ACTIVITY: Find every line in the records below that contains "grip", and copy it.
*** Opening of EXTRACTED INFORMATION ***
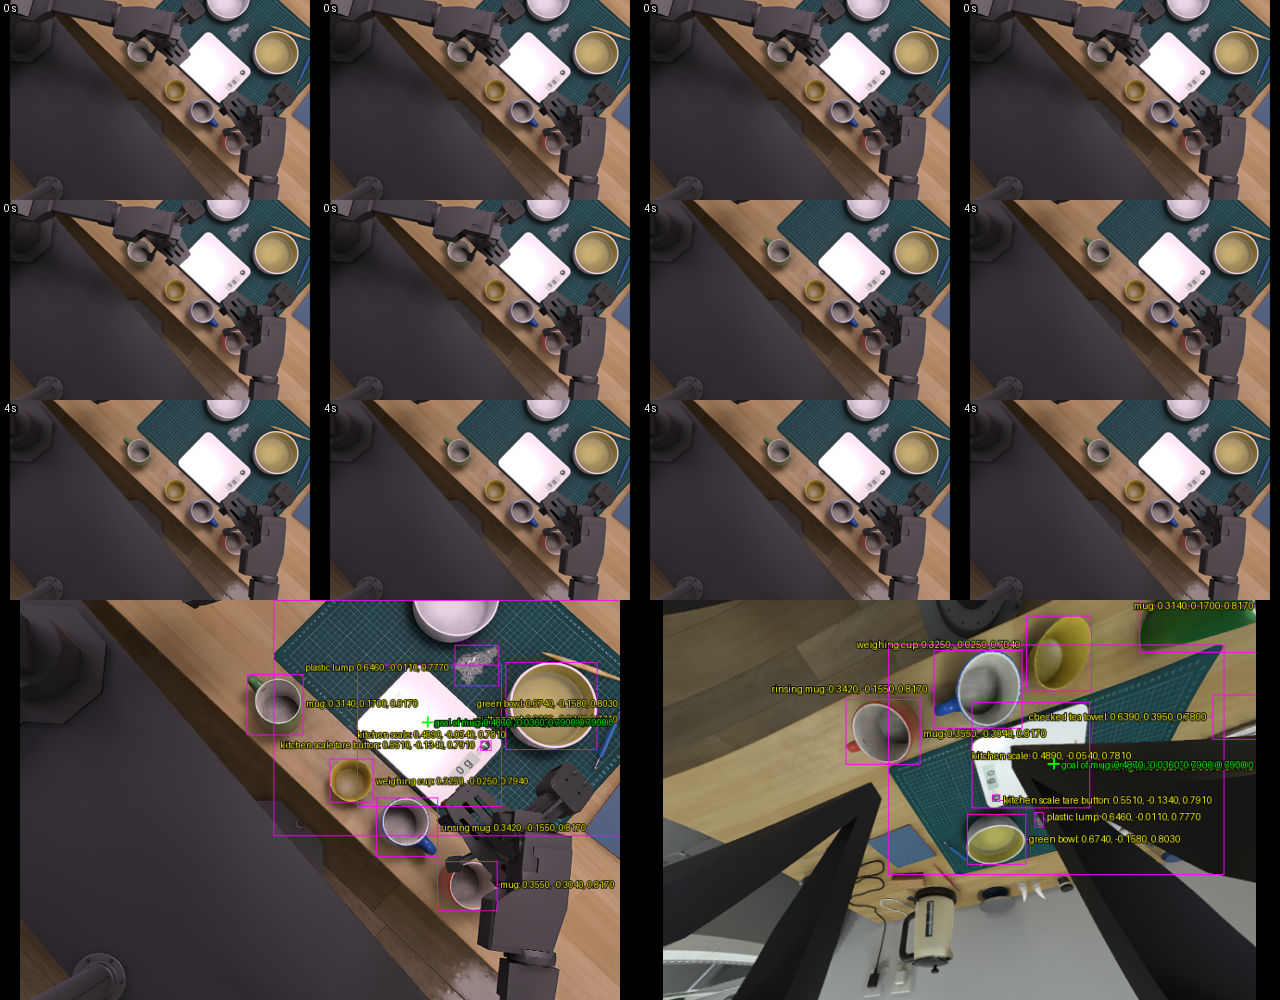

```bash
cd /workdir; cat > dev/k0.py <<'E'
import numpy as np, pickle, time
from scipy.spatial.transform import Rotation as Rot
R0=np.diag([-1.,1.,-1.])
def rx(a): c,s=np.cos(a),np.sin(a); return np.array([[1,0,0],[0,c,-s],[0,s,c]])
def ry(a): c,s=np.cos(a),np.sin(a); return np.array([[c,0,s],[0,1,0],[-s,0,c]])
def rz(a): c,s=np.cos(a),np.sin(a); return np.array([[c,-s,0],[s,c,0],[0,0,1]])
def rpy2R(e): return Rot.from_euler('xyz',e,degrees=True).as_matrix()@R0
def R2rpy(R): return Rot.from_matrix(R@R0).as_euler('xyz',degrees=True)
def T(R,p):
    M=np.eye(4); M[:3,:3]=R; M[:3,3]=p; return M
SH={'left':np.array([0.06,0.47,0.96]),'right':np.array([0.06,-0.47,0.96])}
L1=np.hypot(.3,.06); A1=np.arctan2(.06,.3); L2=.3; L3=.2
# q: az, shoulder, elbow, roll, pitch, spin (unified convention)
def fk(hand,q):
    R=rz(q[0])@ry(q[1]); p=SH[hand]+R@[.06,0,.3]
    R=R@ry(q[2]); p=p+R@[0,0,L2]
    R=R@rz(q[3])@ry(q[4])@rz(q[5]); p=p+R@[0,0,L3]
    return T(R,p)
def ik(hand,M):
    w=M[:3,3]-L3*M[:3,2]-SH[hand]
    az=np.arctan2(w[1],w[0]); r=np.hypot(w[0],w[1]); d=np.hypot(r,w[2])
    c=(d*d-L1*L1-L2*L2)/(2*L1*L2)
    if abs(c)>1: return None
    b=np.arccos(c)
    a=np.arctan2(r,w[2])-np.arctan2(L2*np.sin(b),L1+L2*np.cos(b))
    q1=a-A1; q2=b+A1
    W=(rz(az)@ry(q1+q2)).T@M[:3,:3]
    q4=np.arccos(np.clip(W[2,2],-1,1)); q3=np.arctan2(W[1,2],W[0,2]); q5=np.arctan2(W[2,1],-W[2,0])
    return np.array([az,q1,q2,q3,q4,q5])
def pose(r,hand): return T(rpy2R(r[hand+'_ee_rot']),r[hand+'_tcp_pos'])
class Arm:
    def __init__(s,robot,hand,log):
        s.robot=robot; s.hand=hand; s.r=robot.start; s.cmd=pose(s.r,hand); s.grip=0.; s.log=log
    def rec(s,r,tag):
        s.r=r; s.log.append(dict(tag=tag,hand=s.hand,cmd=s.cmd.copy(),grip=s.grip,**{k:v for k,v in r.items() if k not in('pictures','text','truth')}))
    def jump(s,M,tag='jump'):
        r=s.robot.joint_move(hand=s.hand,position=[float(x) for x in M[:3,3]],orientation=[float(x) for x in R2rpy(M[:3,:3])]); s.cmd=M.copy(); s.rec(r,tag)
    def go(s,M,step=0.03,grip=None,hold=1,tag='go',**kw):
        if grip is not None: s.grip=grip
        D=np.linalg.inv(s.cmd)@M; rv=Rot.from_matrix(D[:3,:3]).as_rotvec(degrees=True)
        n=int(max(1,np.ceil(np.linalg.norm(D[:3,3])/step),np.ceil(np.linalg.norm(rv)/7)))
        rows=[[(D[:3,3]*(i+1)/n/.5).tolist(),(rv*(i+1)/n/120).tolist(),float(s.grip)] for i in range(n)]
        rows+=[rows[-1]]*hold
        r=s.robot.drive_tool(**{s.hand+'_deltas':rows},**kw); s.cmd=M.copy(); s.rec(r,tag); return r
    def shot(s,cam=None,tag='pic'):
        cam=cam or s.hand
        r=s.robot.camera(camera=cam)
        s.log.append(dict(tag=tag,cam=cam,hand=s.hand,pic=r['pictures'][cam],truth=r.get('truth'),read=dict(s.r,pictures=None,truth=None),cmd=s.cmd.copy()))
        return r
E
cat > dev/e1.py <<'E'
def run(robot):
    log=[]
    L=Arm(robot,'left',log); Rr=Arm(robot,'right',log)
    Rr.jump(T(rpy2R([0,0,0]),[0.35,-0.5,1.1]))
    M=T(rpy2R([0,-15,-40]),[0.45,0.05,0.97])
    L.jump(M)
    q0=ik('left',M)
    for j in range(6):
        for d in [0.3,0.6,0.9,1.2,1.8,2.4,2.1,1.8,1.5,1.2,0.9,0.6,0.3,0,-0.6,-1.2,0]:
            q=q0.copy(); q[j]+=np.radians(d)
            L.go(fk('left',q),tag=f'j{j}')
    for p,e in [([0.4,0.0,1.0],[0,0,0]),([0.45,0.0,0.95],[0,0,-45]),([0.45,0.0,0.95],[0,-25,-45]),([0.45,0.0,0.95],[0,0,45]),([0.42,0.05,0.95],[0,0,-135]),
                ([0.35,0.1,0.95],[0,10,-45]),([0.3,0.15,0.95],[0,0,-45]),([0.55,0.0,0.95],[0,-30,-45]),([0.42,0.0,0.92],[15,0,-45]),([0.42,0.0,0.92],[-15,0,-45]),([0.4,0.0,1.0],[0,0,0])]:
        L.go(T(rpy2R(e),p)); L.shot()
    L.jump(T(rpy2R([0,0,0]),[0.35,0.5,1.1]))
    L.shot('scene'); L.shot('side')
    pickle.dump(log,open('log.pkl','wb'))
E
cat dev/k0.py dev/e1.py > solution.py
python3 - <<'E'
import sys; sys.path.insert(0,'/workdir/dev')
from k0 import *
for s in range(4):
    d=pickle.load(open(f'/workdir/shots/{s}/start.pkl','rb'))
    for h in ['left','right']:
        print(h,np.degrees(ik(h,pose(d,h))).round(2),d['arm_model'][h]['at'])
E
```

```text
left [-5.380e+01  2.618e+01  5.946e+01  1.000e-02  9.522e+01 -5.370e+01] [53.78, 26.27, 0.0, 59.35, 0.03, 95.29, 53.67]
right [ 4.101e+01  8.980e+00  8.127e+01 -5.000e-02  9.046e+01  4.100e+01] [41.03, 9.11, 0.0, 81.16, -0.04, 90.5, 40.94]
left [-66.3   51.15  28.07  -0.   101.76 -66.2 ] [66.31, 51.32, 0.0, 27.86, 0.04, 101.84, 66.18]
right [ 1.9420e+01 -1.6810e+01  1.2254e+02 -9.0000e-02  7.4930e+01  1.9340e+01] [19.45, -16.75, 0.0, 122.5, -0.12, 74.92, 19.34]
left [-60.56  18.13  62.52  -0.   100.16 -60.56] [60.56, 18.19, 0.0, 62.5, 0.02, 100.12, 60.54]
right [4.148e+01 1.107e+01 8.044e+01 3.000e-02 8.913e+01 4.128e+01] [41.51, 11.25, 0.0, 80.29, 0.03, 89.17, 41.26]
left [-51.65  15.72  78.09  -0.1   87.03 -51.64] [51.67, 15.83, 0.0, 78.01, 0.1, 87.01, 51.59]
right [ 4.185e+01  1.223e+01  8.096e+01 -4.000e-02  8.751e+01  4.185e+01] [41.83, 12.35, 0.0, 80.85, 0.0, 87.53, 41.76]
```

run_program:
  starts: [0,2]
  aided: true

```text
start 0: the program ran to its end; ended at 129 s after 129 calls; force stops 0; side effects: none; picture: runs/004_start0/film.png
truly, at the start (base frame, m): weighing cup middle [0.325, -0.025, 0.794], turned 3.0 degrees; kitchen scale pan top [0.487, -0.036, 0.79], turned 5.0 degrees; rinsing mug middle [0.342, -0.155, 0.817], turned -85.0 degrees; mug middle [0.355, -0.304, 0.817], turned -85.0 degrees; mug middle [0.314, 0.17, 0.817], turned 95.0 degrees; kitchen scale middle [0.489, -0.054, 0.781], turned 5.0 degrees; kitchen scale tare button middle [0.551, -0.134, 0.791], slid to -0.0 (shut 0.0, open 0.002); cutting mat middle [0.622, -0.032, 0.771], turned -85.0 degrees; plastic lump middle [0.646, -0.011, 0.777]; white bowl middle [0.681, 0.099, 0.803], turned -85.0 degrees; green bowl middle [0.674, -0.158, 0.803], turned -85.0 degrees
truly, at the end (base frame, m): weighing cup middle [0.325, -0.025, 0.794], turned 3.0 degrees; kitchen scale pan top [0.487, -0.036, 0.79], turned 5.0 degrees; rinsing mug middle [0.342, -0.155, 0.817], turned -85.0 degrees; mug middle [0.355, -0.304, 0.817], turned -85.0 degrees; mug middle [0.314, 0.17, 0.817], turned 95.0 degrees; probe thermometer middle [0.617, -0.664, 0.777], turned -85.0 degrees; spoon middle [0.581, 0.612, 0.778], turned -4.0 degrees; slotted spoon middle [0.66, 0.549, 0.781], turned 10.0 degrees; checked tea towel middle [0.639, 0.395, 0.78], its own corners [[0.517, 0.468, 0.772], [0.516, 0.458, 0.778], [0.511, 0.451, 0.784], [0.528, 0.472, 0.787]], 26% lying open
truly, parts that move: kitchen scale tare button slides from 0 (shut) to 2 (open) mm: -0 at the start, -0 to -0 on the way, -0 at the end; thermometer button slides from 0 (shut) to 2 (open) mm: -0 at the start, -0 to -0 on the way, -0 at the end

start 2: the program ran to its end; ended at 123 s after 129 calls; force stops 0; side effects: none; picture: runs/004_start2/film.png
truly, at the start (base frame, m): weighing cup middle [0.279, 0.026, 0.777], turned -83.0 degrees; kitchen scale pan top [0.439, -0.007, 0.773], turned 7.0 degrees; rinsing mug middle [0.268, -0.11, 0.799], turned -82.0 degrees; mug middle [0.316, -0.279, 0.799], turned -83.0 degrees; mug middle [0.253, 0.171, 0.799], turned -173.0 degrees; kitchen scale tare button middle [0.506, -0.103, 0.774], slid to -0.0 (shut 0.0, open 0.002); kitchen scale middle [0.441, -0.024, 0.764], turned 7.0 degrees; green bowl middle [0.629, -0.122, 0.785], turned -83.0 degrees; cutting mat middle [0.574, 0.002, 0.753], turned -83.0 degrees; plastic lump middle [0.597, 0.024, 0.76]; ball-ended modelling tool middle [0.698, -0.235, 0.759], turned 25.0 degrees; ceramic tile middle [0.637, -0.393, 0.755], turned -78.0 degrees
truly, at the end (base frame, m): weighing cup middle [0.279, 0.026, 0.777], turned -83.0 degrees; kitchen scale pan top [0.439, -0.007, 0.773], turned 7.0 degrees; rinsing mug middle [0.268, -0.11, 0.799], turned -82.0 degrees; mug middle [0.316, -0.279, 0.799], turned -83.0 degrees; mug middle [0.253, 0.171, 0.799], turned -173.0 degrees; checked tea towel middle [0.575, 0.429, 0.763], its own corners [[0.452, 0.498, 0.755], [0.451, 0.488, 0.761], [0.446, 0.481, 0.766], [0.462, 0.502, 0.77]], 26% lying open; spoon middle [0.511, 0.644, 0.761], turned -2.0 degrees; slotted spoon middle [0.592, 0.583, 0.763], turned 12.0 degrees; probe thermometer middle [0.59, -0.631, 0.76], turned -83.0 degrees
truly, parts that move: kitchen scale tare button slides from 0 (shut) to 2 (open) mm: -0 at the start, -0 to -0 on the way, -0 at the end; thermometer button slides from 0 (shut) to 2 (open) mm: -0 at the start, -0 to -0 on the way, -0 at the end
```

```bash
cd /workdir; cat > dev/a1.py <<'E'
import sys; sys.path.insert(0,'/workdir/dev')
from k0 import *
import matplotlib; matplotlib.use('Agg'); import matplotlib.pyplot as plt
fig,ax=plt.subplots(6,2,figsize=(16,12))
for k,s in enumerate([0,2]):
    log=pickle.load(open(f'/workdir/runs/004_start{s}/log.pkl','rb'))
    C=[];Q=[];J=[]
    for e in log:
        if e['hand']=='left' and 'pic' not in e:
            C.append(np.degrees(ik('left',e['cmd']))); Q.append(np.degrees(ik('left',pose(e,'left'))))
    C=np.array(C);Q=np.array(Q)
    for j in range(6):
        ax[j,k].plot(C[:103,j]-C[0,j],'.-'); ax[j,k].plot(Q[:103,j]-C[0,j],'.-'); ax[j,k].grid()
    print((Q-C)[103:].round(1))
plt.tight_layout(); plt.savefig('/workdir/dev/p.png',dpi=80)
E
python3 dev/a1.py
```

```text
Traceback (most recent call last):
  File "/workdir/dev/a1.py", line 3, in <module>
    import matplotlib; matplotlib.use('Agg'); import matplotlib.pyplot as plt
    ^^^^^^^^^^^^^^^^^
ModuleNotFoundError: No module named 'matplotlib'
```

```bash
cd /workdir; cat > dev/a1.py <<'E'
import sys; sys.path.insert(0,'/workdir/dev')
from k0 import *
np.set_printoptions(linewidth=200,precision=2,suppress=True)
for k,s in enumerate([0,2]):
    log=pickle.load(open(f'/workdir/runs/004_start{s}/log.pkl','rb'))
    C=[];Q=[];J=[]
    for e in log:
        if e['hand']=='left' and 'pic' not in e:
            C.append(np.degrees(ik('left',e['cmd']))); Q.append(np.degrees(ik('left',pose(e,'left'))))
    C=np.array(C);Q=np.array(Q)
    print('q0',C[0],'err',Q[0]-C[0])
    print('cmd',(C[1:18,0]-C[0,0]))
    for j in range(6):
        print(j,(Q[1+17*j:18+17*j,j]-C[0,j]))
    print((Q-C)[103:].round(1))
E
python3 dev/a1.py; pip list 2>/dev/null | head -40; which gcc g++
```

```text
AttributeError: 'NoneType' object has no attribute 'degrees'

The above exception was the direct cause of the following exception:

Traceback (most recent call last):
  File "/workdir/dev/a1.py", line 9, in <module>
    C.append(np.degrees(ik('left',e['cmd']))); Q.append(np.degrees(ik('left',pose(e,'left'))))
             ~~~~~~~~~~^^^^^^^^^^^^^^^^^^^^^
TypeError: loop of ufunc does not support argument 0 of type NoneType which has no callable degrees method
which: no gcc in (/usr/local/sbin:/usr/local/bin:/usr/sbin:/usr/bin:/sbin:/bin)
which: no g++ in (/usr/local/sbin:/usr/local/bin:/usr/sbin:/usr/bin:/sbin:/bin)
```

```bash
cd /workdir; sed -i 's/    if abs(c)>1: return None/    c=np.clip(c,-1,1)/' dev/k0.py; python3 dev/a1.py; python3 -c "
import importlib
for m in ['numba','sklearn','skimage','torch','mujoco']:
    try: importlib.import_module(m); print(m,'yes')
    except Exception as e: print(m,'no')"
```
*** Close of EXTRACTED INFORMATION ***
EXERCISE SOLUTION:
        s.robot=robot; s.hand=hand; s.r=robot.start; s.cmd=pose(s.r,hand); s.grip=0.; s.log=log
        s.r=r; s.log.append(dict(tag=tag,hand=s.hand,cmd=s.cmd.copy(),grip=s.grip,**{k:v for k,v in r.items() if k not in('pictures','text','truth')}))
    def go(s,M,step=0.03,grip=None,hold=1,tag='go',**kw):
        if grip is not None: s.grip=grip
        rows=[[(D[:3,3]*(i+1)/n/.5).tolist(),(rv*(i+1)/n/120).tolist(),float(s.grip)] for i in range(n)]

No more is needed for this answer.